Среди ночи шарил вокруг, нащупывая автомат. Ему казалось, что он в охранении, боевая машина пехоты врыта в землю, а он заснул. Медленно, не сразу понял, что он дома, рядом за занавеской спят мать и сестра, кот мурлычет в ногах, в окошке, невидимая, близкая, течет река. И нет здесь места тревогам и страхам. Опять заснул, успокоился среди тихих шорохов родной избы.
Днем пришла к ним соседка Евдокия Ильинична, старая женщина, бывшая агрономша. И сказала, что муж ее, Иван Григорьевич, почитаемый в селе человек, фронтовик, проработавший много лет председателем сельсовета, а теперь состарившийся, доживающий в хворях свой век, — Иван Григорьевич приглашает Антона в гости, пообедать с ним вместе.
Антон застеснялся. Но мать сказала, что стесняться нечего. Приглашение от Ивана Григорьевича — честь, любой бы пошел. В селе уже знают, что вернулся из Афганистана солдат, и каждый хочет его повидать и послушать.
Собираясь в гости, Антон раздумывал, что бы надеть. То ли купленные в гарнизонном военторге синие джинсы, упакованные в целлофан, лежащие в «кейсе» с замочками. Или домашний, висящий в шкафу костюм, из которого, наверное, вырос — тесный в плечах и бедрах. Решил идти к фронтовику в солдатской форме, в какой вернулся, — с погонами, с медалью, с блестящей кокардой.

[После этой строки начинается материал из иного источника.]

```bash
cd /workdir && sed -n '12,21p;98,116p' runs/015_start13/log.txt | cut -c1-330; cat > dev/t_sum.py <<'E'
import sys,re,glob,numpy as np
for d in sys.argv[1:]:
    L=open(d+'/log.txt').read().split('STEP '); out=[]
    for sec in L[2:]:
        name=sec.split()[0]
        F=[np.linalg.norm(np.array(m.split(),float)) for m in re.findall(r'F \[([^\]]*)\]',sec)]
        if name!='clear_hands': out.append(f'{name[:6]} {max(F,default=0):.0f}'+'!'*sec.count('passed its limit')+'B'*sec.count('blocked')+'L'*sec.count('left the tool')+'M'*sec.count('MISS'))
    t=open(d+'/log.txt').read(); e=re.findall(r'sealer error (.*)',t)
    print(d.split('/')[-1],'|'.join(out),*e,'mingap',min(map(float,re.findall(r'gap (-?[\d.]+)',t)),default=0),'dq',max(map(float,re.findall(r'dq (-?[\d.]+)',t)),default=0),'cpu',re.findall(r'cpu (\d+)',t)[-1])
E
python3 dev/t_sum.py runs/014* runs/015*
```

Иван Григорьевич ждал его за накрытым столом. Седой, плешивый, в валенках на распухших ногах, в темном пиджаке, на котором пестрели орденские колодки. Встал с трудом, улыбнулся беззубым ртом, сжал Антону ладонь трясущейся стариковской рукой.
— Заходи, боец!.. Садись напротив!.. Дай-ка на тебя погляжу!..
Сидели напротив друг друга, молодой и старый. Иван Григорьевич щурил слезящиеся глаза, качал головой, разглядывал его смущенное розовое лицо, золотистый чуб, медаль на груди.